Maximum angle between resultant and original vector

1. May 28, 2016

Shivansh Mathur

1. The problem statement, all variables and given/known data

Two vectors of magnitude 5 units and 3 units are added such that the angle between the resultant and the vector of magnitude 5units is maximum. Find this angle.

2. Relevant equations

3. The attempt at a solution

Knowing that the resultant vector makes a smaller angle with a vector of larger magnitude, I tried to draw some diagrams but they proved to be of little help.

Further, the max. angle can't be 180 degrees or 0 degree for obvious reasons.
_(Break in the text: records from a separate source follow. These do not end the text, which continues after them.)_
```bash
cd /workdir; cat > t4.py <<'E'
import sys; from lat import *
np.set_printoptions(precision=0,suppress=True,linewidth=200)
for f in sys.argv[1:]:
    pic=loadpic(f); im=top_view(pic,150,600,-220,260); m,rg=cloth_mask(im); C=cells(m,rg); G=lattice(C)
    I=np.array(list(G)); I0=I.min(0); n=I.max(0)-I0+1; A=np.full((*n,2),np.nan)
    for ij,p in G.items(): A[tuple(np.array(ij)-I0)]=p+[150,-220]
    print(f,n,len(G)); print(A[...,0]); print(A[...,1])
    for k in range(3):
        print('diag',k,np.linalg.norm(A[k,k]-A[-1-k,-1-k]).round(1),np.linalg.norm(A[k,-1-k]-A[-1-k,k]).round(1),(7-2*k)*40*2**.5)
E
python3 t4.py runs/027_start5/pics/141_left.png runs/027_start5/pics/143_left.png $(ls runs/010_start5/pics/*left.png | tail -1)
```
I know PF does not provide complete solutions but I would be thankful for any assistance provided.

2. May 28, 2016

Sahil Kukreja

First Try and find the angle between the vector and the resultant in terms of the angle between the two vectors.

Last edited: May 28, 2016
3. May 30, 2016

conscience

Sahil ,

In case you have worked out the problem , do you mind checking the answer ?

37°

4. May 30, 2016

Sahil Kukreja

According to me the answer is
90° + 37° = 127°

5. May 30, 2016

conscience

Thanks .

I think what you have stated is the angle between the two vectors such that the angle between the resultant and vector of magnitude 5 units is maximum . I might be wrong .

6. May 30, 2016

Sahil Kukreja

I think my answer is correct

cosx= -3/5 => x=90+37

7. May 30, 2016

conscience

This is the angle between the two vectors , not between the resultant and vector of magnitude 5 units .

8. May 30, 2016

Sahil Kukreja

Sorry, i didnt read the question carefully. You are correct.

tan y = (3*4/5)/(5-3*3/5) = 3/4 => y= 37

9. May 30, 2016

conscience

Alright

10. May 30, 2016

haruspex

Draw a line OP for the vector of 5 units. From the tip of that vector, P, you can draw another line of 3 units. What is the locus of points Q where that might end? Which of these maximises the angle POQ?